32. In S.A.Ramachandran v. S.Neelavathy, the Supreme Court has held that:
Suit instituted for eviction without issuing notice under section 11 or before expiry of 3 months of issue of notice can not be proceeded with.
Section 11 notice is a condition precedent and no suit for eviction should be instituted without issuing notice under Section 11.

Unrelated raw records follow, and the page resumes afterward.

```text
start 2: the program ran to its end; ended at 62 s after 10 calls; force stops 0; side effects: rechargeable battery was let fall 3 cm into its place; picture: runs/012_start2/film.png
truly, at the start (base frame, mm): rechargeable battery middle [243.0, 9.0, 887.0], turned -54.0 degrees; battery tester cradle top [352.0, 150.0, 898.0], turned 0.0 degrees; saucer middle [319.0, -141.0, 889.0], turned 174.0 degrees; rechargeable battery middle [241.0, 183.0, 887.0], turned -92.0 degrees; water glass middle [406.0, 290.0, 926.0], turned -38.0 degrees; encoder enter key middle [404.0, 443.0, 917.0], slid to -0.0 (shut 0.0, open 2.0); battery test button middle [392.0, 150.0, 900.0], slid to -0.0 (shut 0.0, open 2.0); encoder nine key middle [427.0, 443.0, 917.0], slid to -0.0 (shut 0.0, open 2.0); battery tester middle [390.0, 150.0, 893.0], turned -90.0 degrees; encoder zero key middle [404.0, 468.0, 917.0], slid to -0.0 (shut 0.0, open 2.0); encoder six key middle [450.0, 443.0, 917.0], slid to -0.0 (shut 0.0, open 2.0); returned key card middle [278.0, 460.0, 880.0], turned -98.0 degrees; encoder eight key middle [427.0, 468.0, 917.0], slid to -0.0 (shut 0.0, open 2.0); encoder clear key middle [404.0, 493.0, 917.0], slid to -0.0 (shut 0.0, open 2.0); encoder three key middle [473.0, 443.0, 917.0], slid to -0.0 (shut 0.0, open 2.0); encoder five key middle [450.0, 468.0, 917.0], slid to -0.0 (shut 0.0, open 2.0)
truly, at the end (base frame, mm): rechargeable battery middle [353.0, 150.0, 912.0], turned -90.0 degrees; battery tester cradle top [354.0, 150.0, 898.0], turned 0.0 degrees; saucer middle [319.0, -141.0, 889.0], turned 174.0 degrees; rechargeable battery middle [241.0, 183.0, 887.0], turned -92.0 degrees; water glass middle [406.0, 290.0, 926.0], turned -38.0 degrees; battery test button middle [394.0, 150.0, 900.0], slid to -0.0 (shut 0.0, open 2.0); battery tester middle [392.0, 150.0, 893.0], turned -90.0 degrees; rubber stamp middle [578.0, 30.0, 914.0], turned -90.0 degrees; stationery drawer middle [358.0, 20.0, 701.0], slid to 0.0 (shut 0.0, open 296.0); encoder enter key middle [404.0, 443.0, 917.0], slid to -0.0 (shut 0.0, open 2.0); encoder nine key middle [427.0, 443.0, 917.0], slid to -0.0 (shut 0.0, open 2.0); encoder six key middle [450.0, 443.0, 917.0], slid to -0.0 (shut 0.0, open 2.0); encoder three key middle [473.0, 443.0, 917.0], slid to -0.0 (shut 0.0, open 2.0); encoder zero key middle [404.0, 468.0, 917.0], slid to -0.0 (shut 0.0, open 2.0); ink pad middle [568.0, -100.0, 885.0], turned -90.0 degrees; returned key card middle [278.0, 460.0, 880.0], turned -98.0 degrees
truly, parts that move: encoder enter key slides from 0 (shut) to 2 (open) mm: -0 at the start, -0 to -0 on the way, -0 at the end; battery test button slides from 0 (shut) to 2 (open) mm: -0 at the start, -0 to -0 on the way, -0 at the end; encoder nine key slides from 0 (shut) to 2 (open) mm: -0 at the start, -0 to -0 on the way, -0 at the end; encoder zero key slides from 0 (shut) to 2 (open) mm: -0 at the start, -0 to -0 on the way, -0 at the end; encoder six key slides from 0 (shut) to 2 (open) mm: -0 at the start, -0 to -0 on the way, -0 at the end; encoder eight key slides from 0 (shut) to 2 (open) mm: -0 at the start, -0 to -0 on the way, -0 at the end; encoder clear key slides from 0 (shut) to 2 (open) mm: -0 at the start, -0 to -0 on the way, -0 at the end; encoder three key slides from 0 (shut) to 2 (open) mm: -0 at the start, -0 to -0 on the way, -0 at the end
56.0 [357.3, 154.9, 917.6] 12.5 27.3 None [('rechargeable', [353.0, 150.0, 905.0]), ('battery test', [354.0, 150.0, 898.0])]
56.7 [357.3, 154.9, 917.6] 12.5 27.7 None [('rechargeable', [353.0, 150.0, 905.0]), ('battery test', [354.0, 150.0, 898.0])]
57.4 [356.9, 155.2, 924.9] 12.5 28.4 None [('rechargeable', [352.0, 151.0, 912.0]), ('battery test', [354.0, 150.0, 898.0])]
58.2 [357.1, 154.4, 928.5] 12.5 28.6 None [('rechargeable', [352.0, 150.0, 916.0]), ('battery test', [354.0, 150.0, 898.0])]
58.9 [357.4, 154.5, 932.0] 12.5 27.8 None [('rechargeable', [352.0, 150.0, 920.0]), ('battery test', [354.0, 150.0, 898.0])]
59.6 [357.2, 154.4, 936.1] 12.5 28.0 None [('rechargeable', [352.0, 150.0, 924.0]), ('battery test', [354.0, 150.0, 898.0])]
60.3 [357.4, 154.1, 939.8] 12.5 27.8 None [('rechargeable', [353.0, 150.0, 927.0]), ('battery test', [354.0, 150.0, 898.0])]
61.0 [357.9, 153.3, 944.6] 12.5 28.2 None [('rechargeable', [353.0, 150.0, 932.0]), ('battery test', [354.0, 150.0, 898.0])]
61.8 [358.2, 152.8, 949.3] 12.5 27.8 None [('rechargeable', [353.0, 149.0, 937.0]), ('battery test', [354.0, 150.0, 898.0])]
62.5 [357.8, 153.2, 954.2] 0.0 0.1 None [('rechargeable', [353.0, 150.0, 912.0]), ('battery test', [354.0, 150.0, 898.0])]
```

In fact, the Supreme Court has left the questions open as to whether under the Madras City Tenants Protection Act waiver of notice under Section 11 is applicable without giving any authorative, pronouncements. It was also held that even where the tenant had failed to file a petition under Section 9 seeking the benefits of the City Tenants Protection Act, he can still raise the question of maintainability of the suit for want of notice under Section 11 of the Act. So, the failure on the part of the tenant to file an application under Section 9 of the Act within the prescribed time after the institution of the suit itself is no ground to hold that he has waived her rights. Therefore, there is no question of waiver of notice on the part of the defendant and the lower Appellate Court was correct in dismissing the suit for want of Section 11 notice.
33. Since the defendant has not denied the title of the original lessor or his successor and since the defendant has not set up title in himself nor in any third party, there is no question of forfeiture of the tenancy. The defendant has never denied that he is the tenant and is in possession of the land only as such He has not claimed any right over and above what has been granted to him under the lease.
34. Therefore, even though the findings of the lower Appellate court that the plaintiff has not proved her title in Ex.A8 is set aside, the suit for recovery has to fail for want of notice under Section 11 of the Act. While setting aside the findings with regard to the Will, the findings with regard to the recovery of possession by the lower Appellate Court has to be confirmed.
35. In the result, the appeal fails and the same is dismissed. However without costs.